The price of stamps will also go up from 63 to 85 cents each if bought in booklets, or $1 for individual stamps.

It means up to 8,000 fewer postal workers will be needed, which Canada Post says will be shed by attrition, as nearly 15,000 workers are expected to retire or leave voluntarily over the next five years.

"With its current labour costs, Canada Post has a much higher cost structure than its competitors in the private sector have," Canada Post said in a press release. "This is simply not sustainable."

The reduced workforce and other changes are expected to save a combined $700 to $900 million per year.

A Conference Board of Canada report last spring found Canada Post would face losses of $1 billion a year by 2020 without major reform.

Reaction has been mixed but one concern being raised is that many more banks of community mailboxes will be vulnerable to mail theft by identity thieves.

There have been ongoing mail theft reports in communities like Belcarra that already have the clustered group boxes, as well as newly developed areas of Surrey, particularly Clayton.

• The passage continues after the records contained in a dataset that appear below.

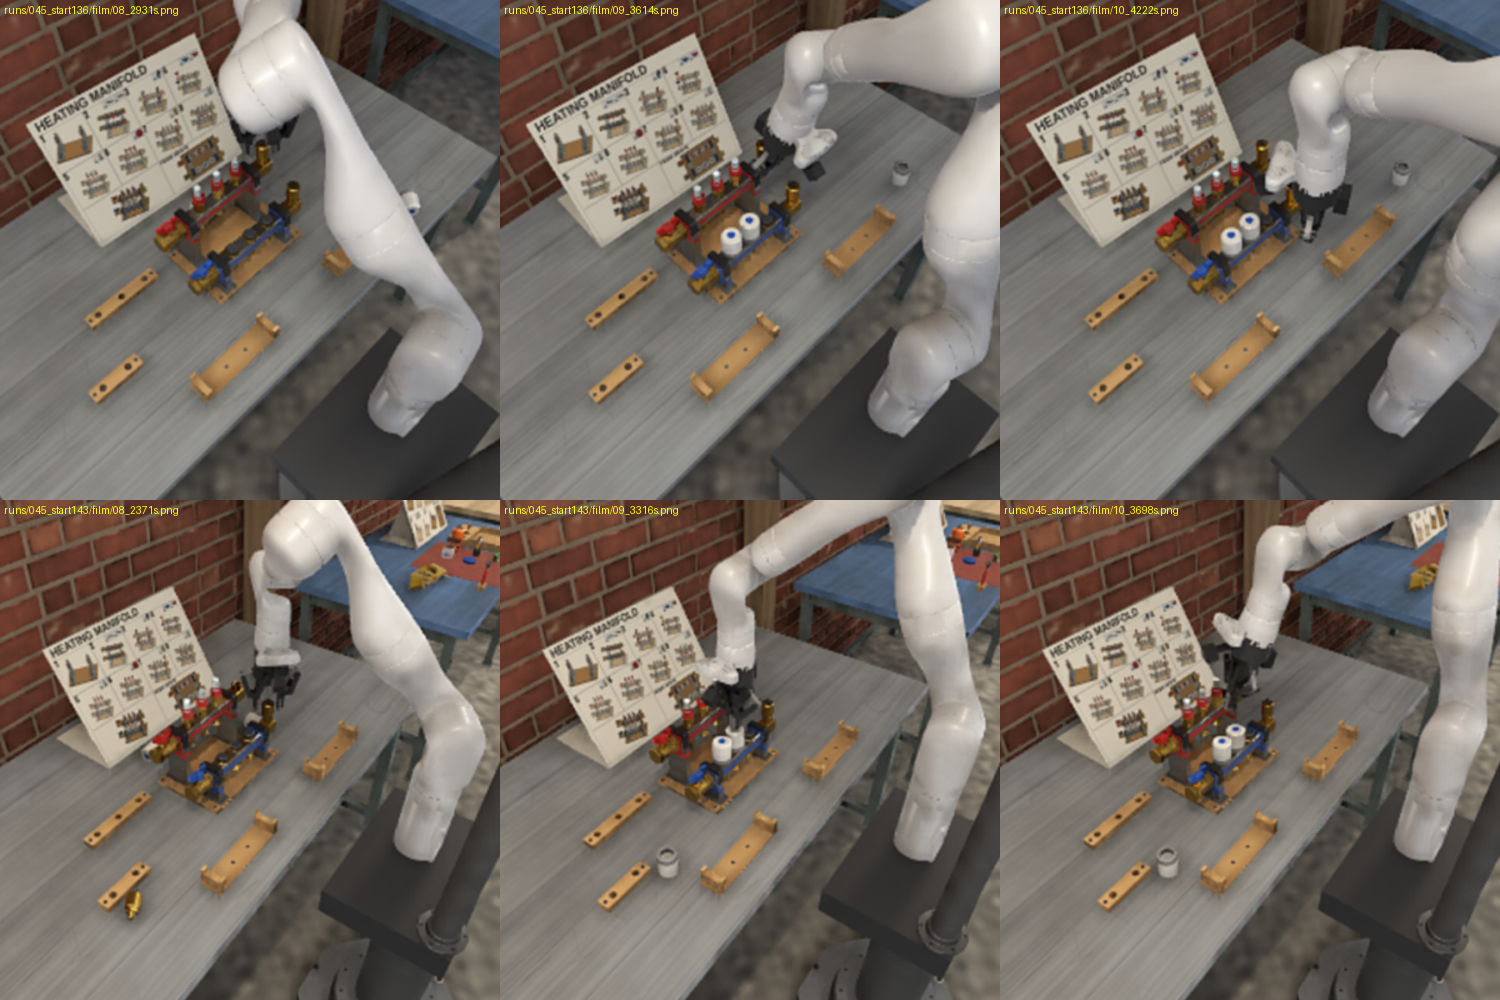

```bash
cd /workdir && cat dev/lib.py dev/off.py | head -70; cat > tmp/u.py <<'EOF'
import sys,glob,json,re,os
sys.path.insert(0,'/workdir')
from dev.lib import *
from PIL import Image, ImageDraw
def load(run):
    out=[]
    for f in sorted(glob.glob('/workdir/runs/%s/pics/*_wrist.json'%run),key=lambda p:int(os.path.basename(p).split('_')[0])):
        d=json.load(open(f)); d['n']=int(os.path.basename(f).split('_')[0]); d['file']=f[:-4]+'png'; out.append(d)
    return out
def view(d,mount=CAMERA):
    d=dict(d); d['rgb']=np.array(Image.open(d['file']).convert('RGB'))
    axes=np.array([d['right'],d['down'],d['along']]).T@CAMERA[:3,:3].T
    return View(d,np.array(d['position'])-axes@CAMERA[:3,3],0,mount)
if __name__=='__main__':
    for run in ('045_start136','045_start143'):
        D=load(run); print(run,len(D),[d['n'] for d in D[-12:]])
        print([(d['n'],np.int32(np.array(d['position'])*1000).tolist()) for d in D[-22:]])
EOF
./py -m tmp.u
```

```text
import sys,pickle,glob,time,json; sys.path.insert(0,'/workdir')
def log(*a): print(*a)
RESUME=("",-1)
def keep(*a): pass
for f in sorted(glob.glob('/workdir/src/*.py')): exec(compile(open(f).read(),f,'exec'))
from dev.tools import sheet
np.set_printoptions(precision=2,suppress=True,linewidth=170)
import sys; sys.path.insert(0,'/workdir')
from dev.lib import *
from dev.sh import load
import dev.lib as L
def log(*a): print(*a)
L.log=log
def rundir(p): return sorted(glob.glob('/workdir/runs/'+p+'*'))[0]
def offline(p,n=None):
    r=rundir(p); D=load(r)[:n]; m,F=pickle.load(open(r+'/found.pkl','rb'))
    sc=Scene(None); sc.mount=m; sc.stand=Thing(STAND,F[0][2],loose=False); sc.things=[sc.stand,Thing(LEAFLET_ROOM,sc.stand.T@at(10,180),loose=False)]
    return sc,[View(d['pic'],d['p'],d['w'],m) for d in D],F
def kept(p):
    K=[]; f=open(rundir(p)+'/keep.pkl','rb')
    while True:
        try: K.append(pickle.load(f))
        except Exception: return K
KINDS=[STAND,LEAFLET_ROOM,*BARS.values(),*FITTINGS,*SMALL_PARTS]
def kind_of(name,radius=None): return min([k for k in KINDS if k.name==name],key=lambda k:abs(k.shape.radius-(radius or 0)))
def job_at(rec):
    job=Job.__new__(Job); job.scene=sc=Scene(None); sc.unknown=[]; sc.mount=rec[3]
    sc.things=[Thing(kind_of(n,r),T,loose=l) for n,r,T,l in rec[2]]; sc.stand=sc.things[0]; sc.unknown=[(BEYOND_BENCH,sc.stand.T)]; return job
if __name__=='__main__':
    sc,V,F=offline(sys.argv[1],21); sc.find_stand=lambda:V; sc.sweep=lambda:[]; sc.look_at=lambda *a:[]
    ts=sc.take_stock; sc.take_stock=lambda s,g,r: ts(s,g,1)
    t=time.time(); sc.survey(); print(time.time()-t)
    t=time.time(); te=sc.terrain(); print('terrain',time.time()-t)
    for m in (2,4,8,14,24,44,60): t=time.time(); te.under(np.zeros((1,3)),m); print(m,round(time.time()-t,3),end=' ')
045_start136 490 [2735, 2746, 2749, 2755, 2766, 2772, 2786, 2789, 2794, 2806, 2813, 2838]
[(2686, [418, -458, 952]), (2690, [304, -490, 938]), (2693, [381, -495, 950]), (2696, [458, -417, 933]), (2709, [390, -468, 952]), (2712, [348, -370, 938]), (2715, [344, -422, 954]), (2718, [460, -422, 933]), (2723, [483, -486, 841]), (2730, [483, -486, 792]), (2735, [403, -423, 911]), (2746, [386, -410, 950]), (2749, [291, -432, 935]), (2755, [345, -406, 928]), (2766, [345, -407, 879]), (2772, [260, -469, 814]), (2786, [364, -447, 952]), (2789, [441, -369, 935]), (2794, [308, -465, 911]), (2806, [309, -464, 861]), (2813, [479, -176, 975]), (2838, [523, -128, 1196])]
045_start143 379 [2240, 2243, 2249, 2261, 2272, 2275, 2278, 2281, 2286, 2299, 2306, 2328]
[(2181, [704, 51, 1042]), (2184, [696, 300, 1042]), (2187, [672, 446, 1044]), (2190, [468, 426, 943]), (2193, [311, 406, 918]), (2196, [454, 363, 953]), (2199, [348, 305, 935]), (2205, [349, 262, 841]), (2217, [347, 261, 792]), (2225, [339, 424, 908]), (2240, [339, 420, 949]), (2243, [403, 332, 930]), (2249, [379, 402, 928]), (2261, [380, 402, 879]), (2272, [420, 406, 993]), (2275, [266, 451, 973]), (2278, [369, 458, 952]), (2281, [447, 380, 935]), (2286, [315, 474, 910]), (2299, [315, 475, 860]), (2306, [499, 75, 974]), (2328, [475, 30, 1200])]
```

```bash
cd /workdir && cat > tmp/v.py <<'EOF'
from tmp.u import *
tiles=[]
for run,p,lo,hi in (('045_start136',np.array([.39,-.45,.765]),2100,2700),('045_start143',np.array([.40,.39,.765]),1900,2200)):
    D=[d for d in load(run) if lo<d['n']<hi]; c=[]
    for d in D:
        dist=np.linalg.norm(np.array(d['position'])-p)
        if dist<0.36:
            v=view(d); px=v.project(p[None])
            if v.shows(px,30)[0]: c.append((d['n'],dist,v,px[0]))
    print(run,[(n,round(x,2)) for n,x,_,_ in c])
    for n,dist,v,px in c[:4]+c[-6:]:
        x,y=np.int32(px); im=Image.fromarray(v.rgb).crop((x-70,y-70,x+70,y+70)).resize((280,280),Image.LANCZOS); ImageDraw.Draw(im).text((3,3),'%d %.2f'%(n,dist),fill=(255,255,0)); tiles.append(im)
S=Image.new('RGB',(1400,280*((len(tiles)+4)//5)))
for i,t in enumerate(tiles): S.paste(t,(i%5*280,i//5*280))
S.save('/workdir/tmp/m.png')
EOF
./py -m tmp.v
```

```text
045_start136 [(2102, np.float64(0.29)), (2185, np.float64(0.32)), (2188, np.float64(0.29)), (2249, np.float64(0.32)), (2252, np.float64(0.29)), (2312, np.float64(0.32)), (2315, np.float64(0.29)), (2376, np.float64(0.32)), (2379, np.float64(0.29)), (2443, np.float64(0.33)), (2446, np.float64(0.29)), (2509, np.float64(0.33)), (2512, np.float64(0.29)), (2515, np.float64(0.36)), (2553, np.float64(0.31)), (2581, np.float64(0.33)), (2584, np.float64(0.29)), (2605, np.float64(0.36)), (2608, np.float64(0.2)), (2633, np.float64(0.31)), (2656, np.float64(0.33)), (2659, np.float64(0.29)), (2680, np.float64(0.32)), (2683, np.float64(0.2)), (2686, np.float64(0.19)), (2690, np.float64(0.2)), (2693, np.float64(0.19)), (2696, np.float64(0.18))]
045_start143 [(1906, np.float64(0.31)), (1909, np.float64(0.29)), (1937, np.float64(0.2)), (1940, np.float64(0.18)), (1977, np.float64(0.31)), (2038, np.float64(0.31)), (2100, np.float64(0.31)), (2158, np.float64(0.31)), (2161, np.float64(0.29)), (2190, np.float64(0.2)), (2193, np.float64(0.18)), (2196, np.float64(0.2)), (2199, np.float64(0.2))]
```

Surrey resident Craig Findlay says the community mailbox in his Fleetwood neighbourhood was broken into repeatedly and says Canada Post must make them more secure before converting the remaining urban neighbourhoods.

"It's going to be an exercise in futility as far as I'm concerned," Findlay said. "They should try it in one or two places and find out for themselves how bad it's going to be."

Findlay said Canada Post is right to seek ways to stop losing money.

But he said it might be smarter to reduce home delivery to every second or third day, or else put group boxes in publicly accessible indoor areas such as malls, until mail thieves can be thwarted.

Belcarra Mayor Ralph Drew said Canada Post has hardened the community boxes somewhat with anti-pry devices so they are less vulnerable to theft.

"It's not as bad as it was," he said, but added mail theft from the boxes remains a continuing problem throughout the Tri-Cities.

"If somebody's determined, they're going to get in."

Drew said the complete transition away from door-to-door home delivery was predictable and inevitable.

"Home delivery people really been subsidized by the other two thirds of the Canadian public in terms of the cost of the system."